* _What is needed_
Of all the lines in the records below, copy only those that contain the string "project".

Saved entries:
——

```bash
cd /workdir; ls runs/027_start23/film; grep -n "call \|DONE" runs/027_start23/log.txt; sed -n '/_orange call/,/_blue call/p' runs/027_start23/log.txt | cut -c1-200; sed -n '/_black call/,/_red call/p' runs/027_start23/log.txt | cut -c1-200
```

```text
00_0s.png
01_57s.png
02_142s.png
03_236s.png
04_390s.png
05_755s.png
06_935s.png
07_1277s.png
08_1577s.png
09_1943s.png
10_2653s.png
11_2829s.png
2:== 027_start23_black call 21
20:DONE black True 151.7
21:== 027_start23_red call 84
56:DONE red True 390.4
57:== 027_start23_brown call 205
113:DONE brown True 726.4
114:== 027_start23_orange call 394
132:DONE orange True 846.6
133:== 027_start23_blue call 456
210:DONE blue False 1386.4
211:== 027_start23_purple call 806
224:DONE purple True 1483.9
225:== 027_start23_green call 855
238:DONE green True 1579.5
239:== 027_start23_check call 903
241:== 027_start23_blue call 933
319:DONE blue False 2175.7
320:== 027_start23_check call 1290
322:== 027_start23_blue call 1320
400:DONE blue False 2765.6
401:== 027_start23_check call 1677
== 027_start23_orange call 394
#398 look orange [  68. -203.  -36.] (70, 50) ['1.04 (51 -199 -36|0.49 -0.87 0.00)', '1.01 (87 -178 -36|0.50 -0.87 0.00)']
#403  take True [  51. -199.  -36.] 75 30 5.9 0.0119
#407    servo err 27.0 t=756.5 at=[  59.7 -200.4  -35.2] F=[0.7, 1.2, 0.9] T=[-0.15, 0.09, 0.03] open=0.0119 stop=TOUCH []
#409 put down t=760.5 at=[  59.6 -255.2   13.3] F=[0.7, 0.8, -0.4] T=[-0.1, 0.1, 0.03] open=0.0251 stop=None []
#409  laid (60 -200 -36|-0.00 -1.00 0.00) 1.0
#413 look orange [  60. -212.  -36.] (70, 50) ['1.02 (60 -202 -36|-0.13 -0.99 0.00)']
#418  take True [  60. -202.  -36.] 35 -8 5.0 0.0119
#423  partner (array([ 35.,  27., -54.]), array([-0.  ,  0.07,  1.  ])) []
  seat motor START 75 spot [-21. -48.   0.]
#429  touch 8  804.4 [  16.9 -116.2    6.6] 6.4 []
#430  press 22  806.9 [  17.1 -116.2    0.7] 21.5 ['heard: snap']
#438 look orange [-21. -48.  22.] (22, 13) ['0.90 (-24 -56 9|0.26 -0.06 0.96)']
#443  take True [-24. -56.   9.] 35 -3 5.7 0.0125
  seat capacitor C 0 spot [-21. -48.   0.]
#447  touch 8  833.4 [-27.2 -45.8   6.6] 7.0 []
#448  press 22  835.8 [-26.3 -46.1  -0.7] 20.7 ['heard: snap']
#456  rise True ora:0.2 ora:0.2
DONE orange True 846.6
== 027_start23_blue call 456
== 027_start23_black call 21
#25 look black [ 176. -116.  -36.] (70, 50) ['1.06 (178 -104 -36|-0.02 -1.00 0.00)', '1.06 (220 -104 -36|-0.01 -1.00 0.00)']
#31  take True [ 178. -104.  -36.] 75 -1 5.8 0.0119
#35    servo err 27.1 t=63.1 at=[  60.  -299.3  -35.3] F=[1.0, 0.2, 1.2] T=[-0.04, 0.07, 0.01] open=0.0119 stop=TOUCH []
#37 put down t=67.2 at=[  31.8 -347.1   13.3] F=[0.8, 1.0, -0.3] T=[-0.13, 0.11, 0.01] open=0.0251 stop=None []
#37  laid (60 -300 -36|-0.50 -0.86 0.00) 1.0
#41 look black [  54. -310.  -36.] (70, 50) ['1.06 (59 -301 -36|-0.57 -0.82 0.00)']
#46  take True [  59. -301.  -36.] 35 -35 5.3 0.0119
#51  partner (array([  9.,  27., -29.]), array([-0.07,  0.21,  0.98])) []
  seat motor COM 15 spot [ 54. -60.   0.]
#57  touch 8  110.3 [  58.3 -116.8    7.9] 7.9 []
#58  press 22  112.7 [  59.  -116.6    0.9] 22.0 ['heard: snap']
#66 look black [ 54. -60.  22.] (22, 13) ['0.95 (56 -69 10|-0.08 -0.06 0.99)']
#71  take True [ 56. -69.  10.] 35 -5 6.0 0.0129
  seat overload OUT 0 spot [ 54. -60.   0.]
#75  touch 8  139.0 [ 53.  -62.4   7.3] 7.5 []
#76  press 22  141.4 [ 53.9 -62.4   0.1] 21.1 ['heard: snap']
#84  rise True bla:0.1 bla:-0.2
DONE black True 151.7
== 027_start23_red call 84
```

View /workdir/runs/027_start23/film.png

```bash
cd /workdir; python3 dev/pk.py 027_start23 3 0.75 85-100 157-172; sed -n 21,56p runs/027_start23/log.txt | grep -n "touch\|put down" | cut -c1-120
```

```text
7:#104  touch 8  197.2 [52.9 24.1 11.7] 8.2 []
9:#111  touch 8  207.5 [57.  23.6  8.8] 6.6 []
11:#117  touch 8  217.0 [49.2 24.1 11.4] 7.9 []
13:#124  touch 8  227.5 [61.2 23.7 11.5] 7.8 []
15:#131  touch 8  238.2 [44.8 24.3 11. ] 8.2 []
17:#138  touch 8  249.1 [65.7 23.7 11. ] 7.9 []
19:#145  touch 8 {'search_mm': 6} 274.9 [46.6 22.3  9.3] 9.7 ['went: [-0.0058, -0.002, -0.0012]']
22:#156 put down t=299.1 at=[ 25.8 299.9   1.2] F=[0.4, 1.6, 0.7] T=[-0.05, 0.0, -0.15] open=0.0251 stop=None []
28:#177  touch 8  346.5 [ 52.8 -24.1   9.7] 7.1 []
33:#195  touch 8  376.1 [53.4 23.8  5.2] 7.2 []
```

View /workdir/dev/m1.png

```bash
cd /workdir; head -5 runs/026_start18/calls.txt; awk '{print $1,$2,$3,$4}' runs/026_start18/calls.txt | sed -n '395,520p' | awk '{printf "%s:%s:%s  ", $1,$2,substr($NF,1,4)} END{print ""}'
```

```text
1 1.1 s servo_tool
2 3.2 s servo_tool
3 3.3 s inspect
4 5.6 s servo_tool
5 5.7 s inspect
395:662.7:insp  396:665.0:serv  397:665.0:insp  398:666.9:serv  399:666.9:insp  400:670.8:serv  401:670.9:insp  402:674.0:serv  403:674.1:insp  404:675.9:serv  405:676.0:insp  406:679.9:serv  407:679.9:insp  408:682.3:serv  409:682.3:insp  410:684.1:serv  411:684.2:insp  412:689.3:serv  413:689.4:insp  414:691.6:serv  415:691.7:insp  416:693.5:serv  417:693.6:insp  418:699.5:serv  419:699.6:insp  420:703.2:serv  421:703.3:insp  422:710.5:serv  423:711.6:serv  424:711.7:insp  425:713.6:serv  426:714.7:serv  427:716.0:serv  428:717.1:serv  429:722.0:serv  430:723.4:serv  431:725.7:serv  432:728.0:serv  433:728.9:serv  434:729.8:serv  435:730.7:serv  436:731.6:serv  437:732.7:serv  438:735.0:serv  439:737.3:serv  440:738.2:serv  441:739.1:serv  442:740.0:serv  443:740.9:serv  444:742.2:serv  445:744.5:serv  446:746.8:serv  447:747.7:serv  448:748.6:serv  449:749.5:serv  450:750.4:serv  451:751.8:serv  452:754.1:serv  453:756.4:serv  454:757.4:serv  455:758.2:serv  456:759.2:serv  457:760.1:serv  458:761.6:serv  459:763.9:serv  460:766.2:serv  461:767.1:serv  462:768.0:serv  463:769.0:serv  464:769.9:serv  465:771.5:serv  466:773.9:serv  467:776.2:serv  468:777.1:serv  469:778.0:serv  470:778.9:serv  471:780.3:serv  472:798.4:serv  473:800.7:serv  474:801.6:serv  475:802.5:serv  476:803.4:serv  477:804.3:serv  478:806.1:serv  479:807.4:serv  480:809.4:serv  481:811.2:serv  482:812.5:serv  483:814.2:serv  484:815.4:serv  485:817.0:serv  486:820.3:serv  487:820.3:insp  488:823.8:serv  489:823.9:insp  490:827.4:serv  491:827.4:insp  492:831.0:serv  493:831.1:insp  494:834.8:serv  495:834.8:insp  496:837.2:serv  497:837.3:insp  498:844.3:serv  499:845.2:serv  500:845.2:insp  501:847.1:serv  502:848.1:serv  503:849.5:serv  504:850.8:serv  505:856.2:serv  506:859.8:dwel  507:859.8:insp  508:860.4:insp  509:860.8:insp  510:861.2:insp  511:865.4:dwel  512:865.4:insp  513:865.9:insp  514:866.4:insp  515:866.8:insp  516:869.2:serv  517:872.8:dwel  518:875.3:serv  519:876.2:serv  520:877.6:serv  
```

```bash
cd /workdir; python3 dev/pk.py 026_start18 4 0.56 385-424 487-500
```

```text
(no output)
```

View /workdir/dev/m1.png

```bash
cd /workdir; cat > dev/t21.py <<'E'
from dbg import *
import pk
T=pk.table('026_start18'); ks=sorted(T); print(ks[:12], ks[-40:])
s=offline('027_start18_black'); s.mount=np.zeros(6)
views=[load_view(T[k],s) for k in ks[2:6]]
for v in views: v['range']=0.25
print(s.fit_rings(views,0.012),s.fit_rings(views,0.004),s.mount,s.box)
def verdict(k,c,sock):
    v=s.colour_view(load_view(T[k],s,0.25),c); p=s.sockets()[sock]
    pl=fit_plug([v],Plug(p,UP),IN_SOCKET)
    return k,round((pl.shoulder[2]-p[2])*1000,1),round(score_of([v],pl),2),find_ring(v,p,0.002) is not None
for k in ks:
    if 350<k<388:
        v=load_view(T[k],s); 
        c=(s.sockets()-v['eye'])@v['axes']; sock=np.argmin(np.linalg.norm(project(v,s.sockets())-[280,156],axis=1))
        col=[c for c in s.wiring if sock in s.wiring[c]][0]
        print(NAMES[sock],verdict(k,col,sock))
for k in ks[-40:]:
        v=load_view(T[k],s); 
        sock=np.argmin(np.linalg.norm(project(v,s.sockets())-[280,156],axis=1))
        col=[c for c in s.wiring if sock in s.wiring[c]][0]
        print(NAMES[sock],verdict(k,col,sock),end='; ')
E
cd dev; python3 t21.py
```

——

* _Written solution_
        c=(s.sockets()-v['eye'])@v['axes']; sock=np.argmin(np.linalg.norm(project(v,s.sockets())-[280,156],axis=1))
        sock=np.argmin(np.linalg.norm(project(v,s.sockets())-[280,156],axis=1))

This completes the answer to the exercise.